- Born: February 8, 1940 (age 86)
- Education: University of Oklahoma
- Occupations: philanthropist, fundraiser, art collector, author

= Carolyn Farb =

Philanthropist and fundraiser (born 1940)

Carolyn Farb (born February 8, 1940) is a philanthropist, fundraiser and art collector. She has raised more than 50 million dollars for numerous charitable causes. Farb is a resident of River Oaks, a wealthy neighborhood in Houston, Texas.

== Biography ==
As a young adult, Farb volunteered at the Texas Children's Hospital, working in the snack bar. She studied journalism at the University of Oklahoma. Farb was initially known for her marriage and subsequent divorce from the wealthy "real estate king" Harold Farb, but starting in the early 80s, she became better known for her parties and fundraisers that benefit various causes. Carolyn Farb and Harold Farb were divorced in 1983 in a suit that was reported to cost $20 million.

Farb received an honorary Doctorate in Humanities from Northwood University in 2003.

== Philanthropy ==
Farb raised more than 1 million dollars for cancer research for the Stehlin Foundation with a single gala (she is the first woman and first Texan to raise a million dollars in a single gala), helped to raise more than $3 million in one campaign for the University of Houston, and worked with other notable Houston celebrities to raise more than half a million dollars for tsunami relief.

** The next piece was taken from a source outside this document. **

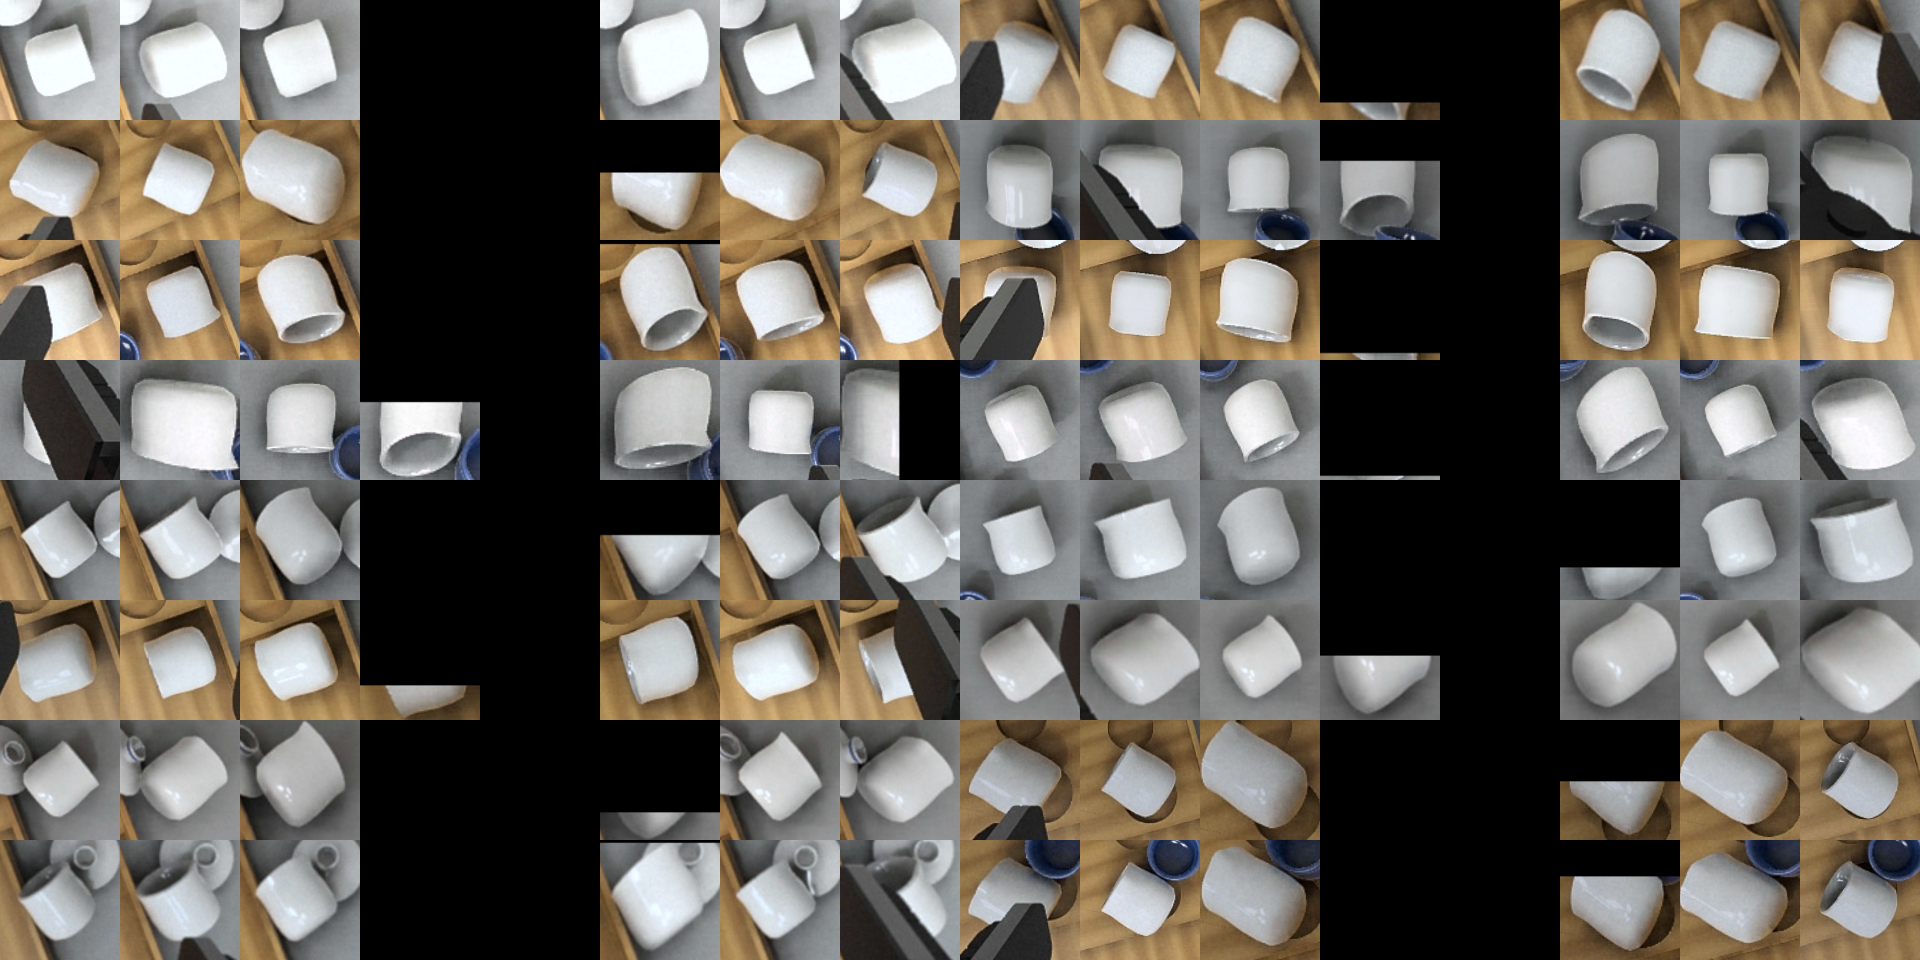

2008 she co-chaired the Helping A Hero Gala to benefit the Wounded Hero Home Program with the Honorable and Mrs. George Strake Jr., and Houston Mayor Bill White.

== Author ==

- How to Raise Millions: Helping Others, Having a Ball by Carolyn Farb, 1993, ISBN 978-0890159248
- The Fine Art of Fundraising by Carolyn Farb, 2004, Emmis Books, ISBN 1578601800
- Lucas Comes to America by Carolyn Farb, 2011, ISBN 978-1456745417

== Art collector ==
Farb is an avid art collector whose tastes range widely from the Avant-garde to Contemporary art. She enjoys working with living artists and is often passionate about promoting their work to others. For example, she was active in working to promote the art of painter Dorothy Hood. She became interested in Hood's work in the mid-80s and helped raise money to produce the documentary, "Dorothy Hood: The Color of Life". She began collecting the multimedia work of Ingrid Dee Magidson in 2013 after seeing a unique piece at the Houston Art Fair. She has continued to collect Magidson's work, including commissioning her to create an altar.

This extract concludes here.